The whole scene reminded me of why Freudian and Lacanian psychoanalysis fascinates me so much. What the French Psychiatrist Jacques Lacan (see image above) highlighted in his re-reading of the work of Freud, was Freuds struggle to understand the essence of the concepts that define humans: Our identity, our desires, our unconsciousness, and our relationship with lust, authority and death.

Lacan argued that what Freud discovered was that there is no such thing as a self. The words I produce are not initiated by a core self that is running the show deep inside our brain. In contrast, Lacan argues that the ‘self’ is instead an emerging property. It emerges out of the words and stories that we inhabit.

You can think of your identity as a web of positions that are assigned to you. Your first position in life is your place as a child to two parents. They teach you over and over again how they expect you to behave. Then, during adolescence, you have to start searching for your own position. You borrow a lot from role models and friends, and in that process a new identity gradually takes shape. Then you find a partner. Your relationship with that partner is very much bounded by the rules that your culture offers for your role: You need to be loyal, faithful, produce a family, create a stable life, raise kids, etc.
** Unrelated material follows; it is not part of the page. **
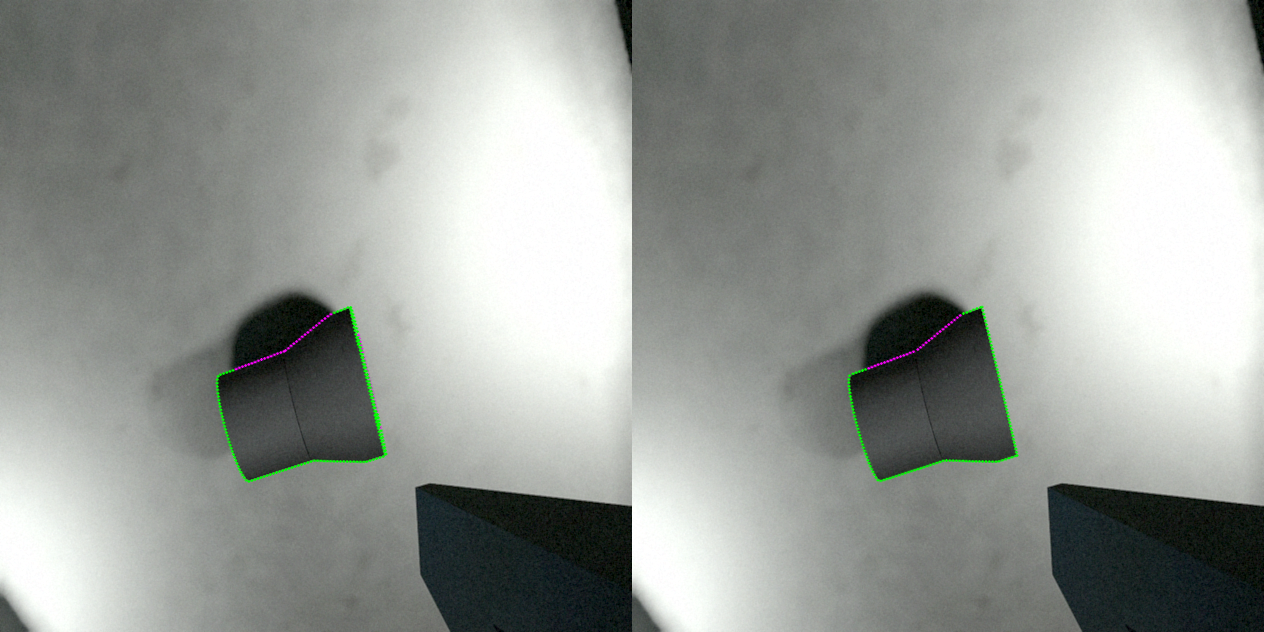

The moment you utter the words: I am your husband, and you are my wife, your thoughts and behaviours are being shaped by the hidden rules of what it means to be someone’s husband or wife.

Gradually, as you grow older, more and more storylines emerge and force you to play an ever more growing set of roles. Meanwhile, you try to figure out whom you need to be, to be recognized and appreciated by your friends, your team, your boss, your clients, your neighbours?

 

Being human is exhausting.

If you think about it: Being a human is pretty exhausting. We’re acting in a never-ending play that consists of multiple storylines. And this is exhausting for several reasons:

  1. The roles we have to play are often in profound conflict. If we want to develop an interesting character in our professional story, we need to show ambition. If we would like to make progress in the professional story, we need to invest in our skills, our network, and our relationship with our colleagues. We need to hunt for promotions, and we need to put up fights with our competitors. But this often conflicts with another demanding storey: The relationship story. Our relationship story demands that we act according to the rules of the script: be a loving, caring lover, father, and friend at the same time.
  2. We’re fundamentally insecure about what others are thinking of us. So we waste our time and money to set up all kinds of performances to signal the desired image to others. Comedian Will Rogers famously said, “Too many people spend money they haven’t earned to buy things they don’t want to impress people they don’t like.”.
  3. We have the tendencies to lose ourselves in these stories. Successful people are as much a victim of being lost in stories. I have had the privilege to work with many successful entrepreneurs, and they all reach a point where they suddenly realize that the leading role in the “success story” that they bought into, actually sucks. They got addicted to the part, and it brought them success and recognition, but they end up being bored and feeling lonely. If you think about it: The presidency of Donald Trump is nothing more than a never-ending obsessive desperate role-play to be seen as a successful businessman.

 

Why the current story sucks. 

Remember, the value of stories is that they produce our identities. Your identity is the product of the stories you inhabit. As I argued in my previous posts, the most important reason for the growing discontent in society is that people have lost confidence that the economy will produce an exciting future for them. What is there to dream for, if society has reduced you to a consumer of goods? If you’re robbed of the ability to secure a stable life and maintain that same level of living after retirement. How would you feel if you would be acting in a play in which a tiny elite re-writes the script to produce ever more wealth for themselves and burden society with all the costs, while climate catastrophe is looming on the horizon?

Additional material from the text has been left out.